Today as I went through the Forward newspaper of Aug 29, 2017, I found an article written by Ari Feldman, titled “Why Did 23andMe Tell Ashkenazi Jews They Could Be Descended From Khazars?” Going through carefully I found the following; “The genomics company 23andMe has retracted a statement made on the profiles of some users with Ashkenazi heritage that they may be descended from an extinct tribe from the Caucasus known as the Khazars, inadvertently wading into a political-genetic debate with far-reaching implications for Jewish identity and the Palestinian-Israeli conflict. The company said in a statement that it will remove any reference to the theory from its site.” This spiked my interest, because it was worrying, as it is dangerous. And it seems to fit a pattern as my article will try to demonstrate.

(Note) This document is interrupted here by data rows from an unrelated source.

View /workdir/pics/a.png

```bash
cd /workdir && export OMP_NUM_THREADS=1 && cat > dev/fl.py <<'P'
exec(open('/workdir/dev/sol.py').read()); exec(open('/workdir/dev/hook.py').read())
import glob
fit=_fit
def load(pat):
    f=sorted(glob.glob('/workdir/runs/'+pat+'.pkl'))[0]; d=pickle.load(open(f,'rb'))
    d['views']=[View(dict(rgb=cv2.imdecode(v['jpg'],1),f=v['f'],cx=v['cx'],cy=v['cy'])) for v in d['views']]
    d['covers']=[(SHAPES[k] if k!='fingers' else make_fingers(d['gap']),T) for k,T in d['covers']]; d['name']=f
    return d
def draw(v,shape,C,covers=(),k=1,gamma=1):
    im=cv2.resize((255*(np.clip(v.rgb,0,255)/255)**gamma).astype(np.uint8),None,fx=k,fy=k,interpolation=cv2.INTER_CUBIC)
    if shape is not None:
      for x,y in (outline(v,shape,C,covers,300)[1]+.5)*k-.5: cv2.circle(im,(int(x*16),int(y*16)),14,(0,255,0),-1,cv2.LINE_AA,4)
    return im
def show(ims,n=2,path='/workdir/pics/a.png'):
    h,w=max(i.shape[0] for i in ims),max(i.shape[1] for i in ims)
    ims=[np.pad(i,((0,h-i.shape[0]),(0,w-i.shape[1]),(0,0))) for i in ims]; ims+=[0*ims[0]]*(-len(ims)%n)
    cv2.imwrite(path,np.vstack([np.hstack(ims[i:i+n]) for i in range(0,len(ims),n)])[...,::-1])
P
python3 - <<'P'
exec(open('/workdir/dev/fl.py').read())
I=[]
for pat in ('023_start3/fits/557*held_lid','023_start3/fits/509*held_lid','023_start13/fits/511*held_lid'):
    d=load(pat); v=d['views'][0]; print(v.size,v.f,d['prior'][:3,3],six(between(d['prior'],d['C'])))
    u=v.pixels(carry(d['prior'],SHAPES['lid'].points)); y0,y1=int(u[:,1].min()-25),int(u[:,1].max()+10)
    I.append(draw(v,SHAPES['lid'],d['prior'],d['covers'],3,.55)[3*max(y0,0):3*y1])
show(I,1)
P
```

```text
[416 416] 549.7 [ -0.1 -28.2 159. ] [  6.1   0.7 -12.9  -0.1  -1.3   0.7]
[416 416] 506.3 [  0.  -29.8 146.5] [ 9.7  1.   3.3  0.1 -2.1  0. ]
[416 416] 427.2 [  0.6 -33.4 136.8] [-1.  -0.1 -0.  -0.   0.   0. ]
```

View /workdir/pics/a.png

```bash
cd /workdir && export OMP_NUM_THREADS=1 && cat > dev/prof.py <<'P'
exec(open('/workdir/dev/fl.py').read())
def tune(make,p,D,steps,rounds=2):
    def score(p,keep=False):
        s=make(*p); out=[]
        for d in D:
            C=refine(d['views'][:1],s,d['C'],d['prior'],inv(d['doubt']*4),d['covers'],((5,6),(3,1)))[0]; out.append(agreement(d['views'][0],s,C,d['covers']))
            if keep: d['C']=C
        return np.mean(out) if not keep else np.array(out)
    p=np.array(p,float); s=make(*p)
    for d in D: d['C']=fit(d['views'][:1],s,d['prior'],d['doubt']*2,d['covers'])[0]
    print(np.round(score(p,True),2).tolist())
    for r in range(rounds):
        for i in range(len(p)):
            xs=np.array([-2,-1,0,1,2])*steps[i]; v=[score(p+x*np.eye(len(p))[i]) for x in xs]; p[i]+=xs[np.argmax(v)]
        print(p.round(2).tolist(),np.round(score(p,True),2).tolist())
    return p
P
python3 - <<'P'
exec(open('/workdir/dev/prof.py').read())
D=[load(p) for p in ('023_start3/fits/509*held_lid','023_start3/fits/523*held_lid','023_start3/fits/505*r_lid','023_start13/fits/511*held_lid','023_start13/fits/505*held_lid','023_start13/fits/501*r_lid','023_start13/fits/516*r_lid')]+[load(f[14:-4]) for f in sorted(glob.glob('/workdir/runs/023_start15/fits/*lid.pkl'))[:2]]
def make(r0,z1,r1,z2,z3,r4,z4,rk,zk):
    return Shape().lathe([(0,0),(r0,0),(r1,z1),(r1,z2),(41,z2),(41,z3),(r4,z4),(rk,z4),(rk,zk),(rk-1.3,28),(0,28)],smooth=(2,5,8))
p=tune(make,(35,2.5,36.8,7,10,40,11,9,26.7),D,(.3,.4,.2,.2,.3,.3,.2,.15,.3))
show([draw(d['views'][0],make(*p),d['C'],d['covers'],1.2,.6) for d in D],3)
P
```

Less than 5 weeks ago a very similar controversy raged around the Igbo people who are presently living in all parts of the world, but who have been in West Africa for at least 1000 years.

The Igbo who have been known even in recent times as Ibo, Heebo, Hibo, have a culture which they call Ome na ana. The translation of this phrase to English yields “……to be done in the land”, but as what are to be done on the land are the rituals, practices and customs of the people, one can say that translated to English Ome na ana yields “rituals, practices and customs which are to be done in the land.”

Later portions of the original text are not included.